5. The numerically controlled drilling and milling machine table as set forth in claim 4, wherein: the lifting plate (12) is in an F-shaped shape, a threaded hole and a circular hole are formed in the surface of the lifting plate (12), the lifting plate (12) is in threaded connection with the threaded hole of the bidirectional screw rod (3), and the lifting plate (12) slides on the surface of the guide rod (4) through the circular hole.

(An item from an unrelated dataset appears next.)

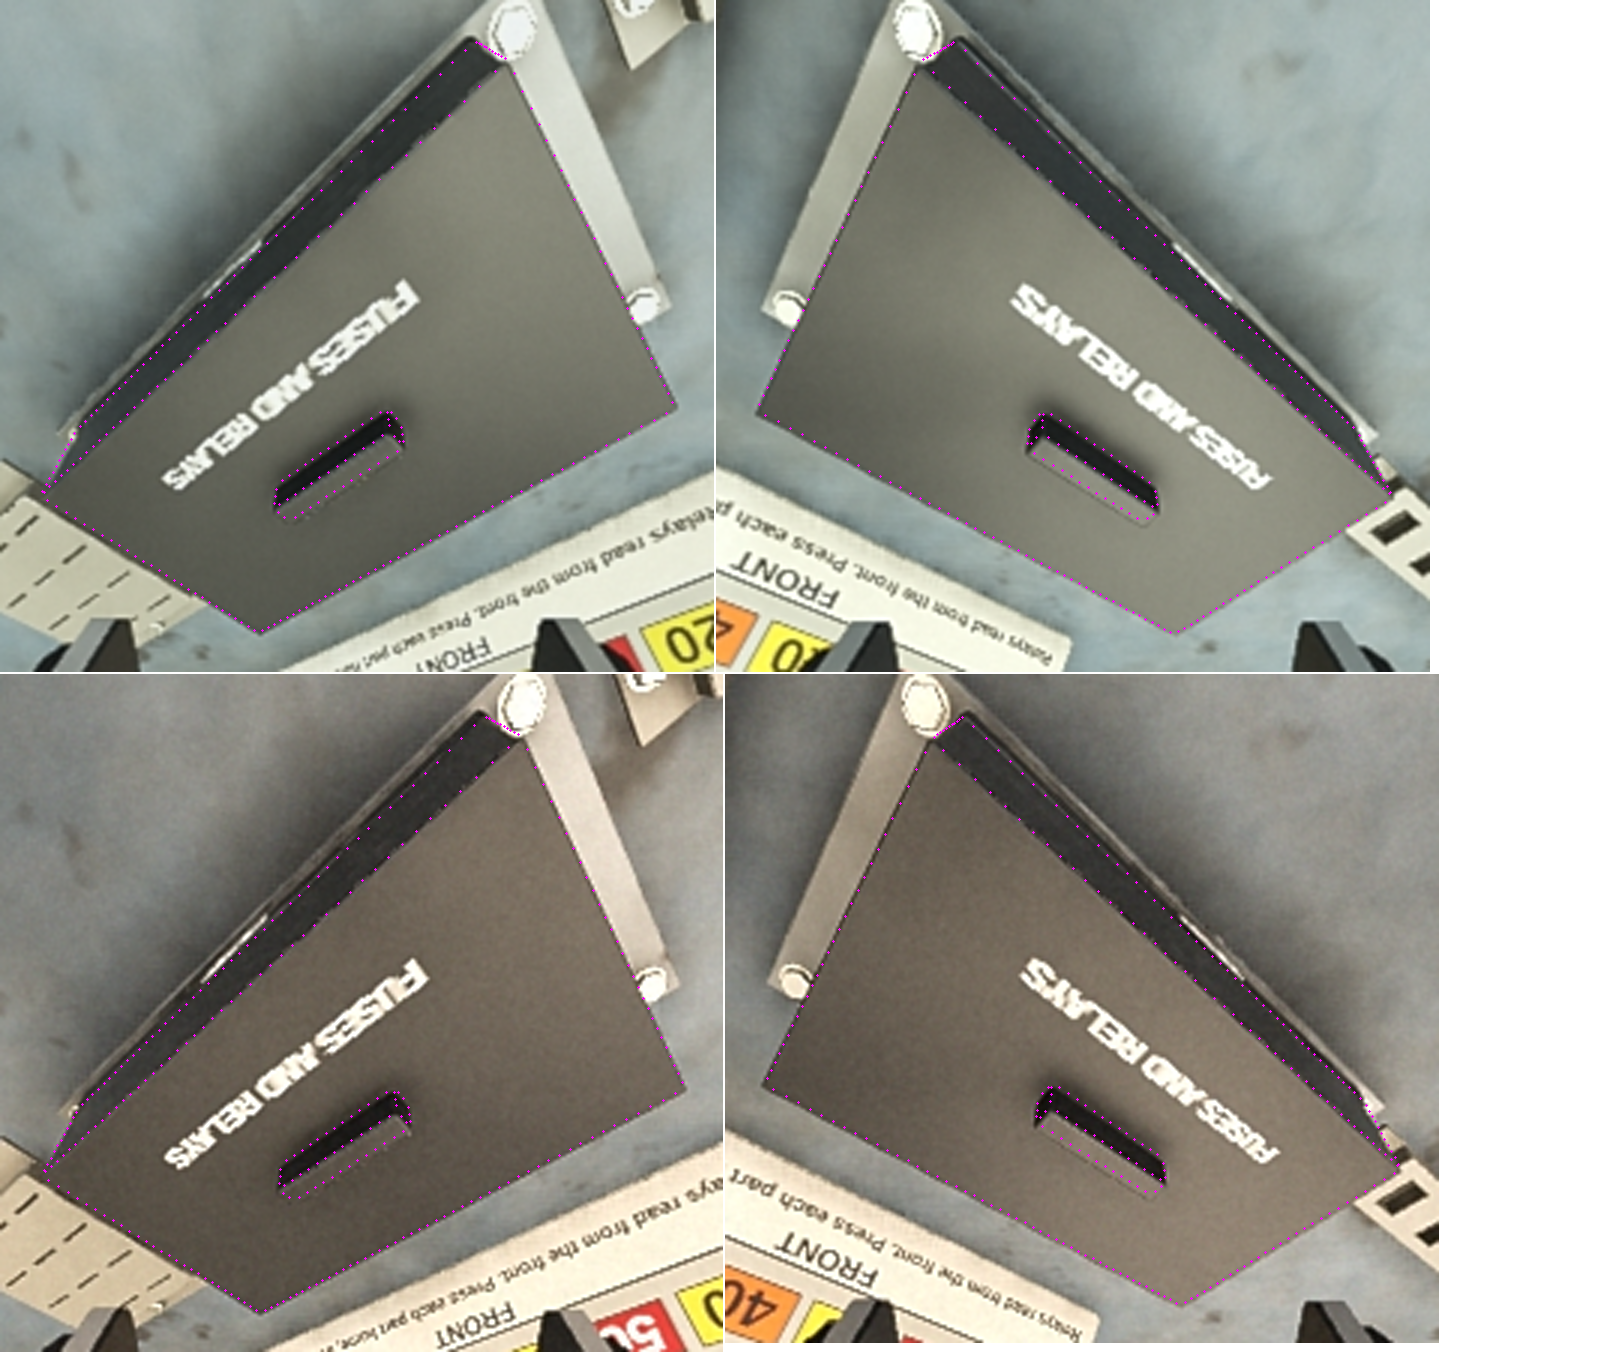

6. A numerically controlled drilling and milling machine table as claimed in claim 2, wherein: the sliding directions of the lifting disc (6) and the lifting plate (12) on the guide rod (4) are opposite, a guide hole is formed in the surface of the lifting plate (12), the square nut (15) slides on the guide hole of the lifting plate (12), and the square nut (15) changes the longitudinal position of the movable plate (16) at the bottom of the lifting plate (12).

7. The numerically controlled drilling and milling machine table as set forth in claim 6, wherein: the movable plate (16) is L-shaped, and the cylinder (17) changes the transverse position of the fourth motor (18) and the milling cutter (19) at the bottom of the movable plate (16) through a piston rod.